Décision politiquement douloureuse. Car Daech était enfin reconnu comme ennemi prioritaire, l’élimination d’Assad passant, de fait, au second plan. Sans doute le président français a-t-il réitéré, à New York, qu’il n’existait pas de solution politique incluant le maintien au pouvoir de « Bachar ». Reste qu’il faut bien en passer par le principe « Qui veut la fin veut les moyens » : éliminer Daech revient objectivement à renforcer Assad.

Rempart de l’Europe

Décision militairement difficile, en raison des limites des moyens français, principalement engagés en Afrique. Les frappes en Irak dans le cadre de l’opération Chammal restaient déjà bien modestes. L’extension à la Syrie s’avère difficile. Il a fallu d’abord faire de la reconnaissance de cibles, faute de planification préalable, puis avec des moyens modestes mener quelques missions de destruction.

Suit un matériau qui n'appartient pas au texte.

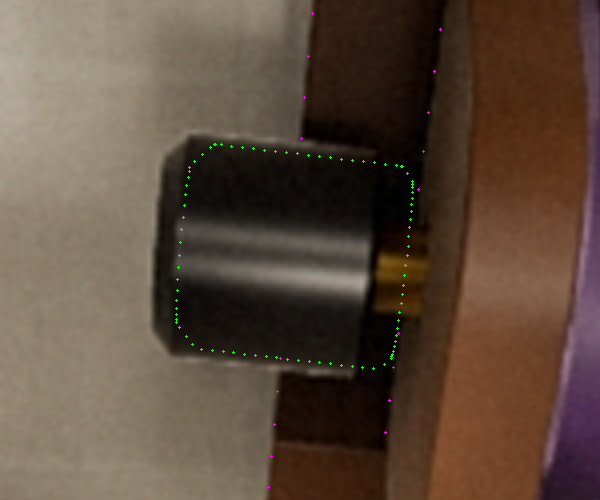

La tâche est délicate car Daech, qui subit déjà depuis plusieurs mois des frappes américaines et britanniques, se garde d’offrir de trop belles cibles isolées en plein désert et préfère placer ses centres de commandement et de communication au milieu des populations civiles. Pas facile non plus, par satellite, de distinguer un camp d’entraînement de djihadistes d’un camp de réfugiés. Le renseignement humain au sol est comme toujours crucial, afin de corroborer les données obtenues dans les airs.

Décision délicate enfin sur le plan du droit international. Il a fallu que la France invoque un droit de légitime défense au prétexte que Daech appelle publiquement à frapper le territoire français. Toutefois n’était-ce pas déjà le cas auparavant, en janvier, lors des attentats de Paris, et pourquoi avoir tant attendu ?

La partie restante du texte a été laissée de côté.